03/11/2008

Joint Report on Social Protection and Inclusion

Social protection reforms and active inclusion policies have visibly
contributed to higher growth and more jobs in Europe over the past year.
Still, more needs to be done to ensure that these benefits reach those at the
margins of society and improve social cohesion, says a Commission report to be
discussed by Employment and Social Affairs Ministers on 29 February. The 2008
'Joint Report on Social Protection and Inclusion' focuses on priorities and
progress made in the areas of child poverty, working longer, private pension
provision, health inequalities and long-term care.

"Our social protection reforms and social inclusion policies are paying off:
they promote social cohesion and growth by bringing more people into the labour
market and making public finances more sustainable," said Vladimír Špidla, EU
Commissioner for Employment, Social Affairs and Equal Opportunities. "But
healthy growth and job creation do not automatically improve the situation of
those most marginalised within our societies. We need joined up policies to
make sure we fully include the most vulnerable."

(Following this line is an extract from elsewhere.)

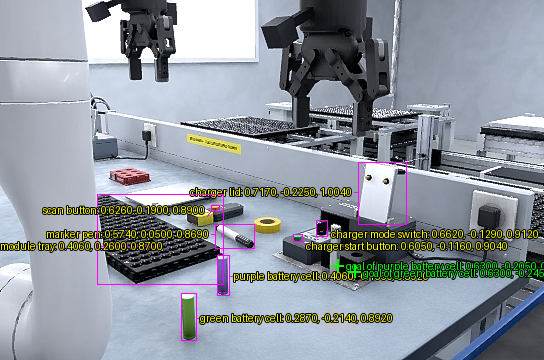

This year's report focuses on a number of key themes - a recent innovation that
has added value to the EU's 'Open Method of Coordination' in the field of
social policies. It has increased understanding, promoted mutual learning and
encouraged better monitoring and more focussed reporting. Overall, progress has
been promising, but the report highlights a series of areas to focus future
efforts:

1. Employment rates have risen for all categories of older workers. The overall
employment rate of those aged 55-64 has risen from 38% in 2001 to 44% in 2006
and the Lisbon target of 50% in 2010 has been reached by nine countries
(Denmark, Estonia, Ireland, Cyprus, Latvia, Portugal, Finland, Sweden and the
United Kingdom), although it is still as low as 30% in some. Active inclusion
measures, as well as pension and labour market reforms, have improved
incentives to work but still more people need to work. Together with efforts to
improve productivity this will contribute to a sounder base for social
protection systems and adequacy and sustainability of pensions, provided that
labour markets are opened up to older workers.

2. While pension reforms are well under way, they need to be monitored
regularly as regards their impact on future sustainability and adequacy,
particularly for those with atypical career patterns. Awareness of the risks
associated with different pension schemes should be raised, thereby promoting
informed choices.

3. 16% of EU citizens remain at risk of poverty while some 8% are at risk of
poverty despite being employed. Out of the 78 million Europeans living at risk
of poverty, 19 million are children. Ensuring equal opportunities for all
through well-designed social policies, and strengthening educational outcomes
for each child, are needed to break the cycle of poverty and exclusion.
Inclusion and anti-discrimination policies need to be reinforced, not least in
relation to immigrants and their descendants and to ethnic minorities.

4. When children are poor, it is because they live in jobless or low
work-intensity households or because their parents' jobs do not pay
sufficiently and income support is inadequate to ward off the risk of poverty.
Fighting child poverty therefore requires a combination of quality job
opportunities allowing parents to integrate and progress in the labour market,
adequate and well-designed income support and the provision of necessary
services for children and their families. The appropriate balance must be
struck between helping families and targeting children in their own right. The
best performers target the most disadvantaged children within a broader
universal approach supporting all children.

5. Social policies have a major impact on health and health is an important
determinant of life chances. There are currently wide disparities in health
outcomes across the EU, with men's life expectancies ranging from 65.3 years
(Lithuania) to 78.8 (Cyprus and Sweden) and those for women from 76.2 (Romania)
to 84.4 (France). Health concerns should be adopted in all policies, including
promoting healthy life styles, while social protection should ensure access for
all to quality healthcare and long-term care and promote prevention, including
for those most difficult to reach.

6. Demographic and societal change trigger rising needs for long-term care.
Member States are committed to increasing access to quality services but
providing such quality services remains a challenge. The right balance needs to
be struck between public and private responsibilities and formal and informal
care, including ensuring support for informal carers.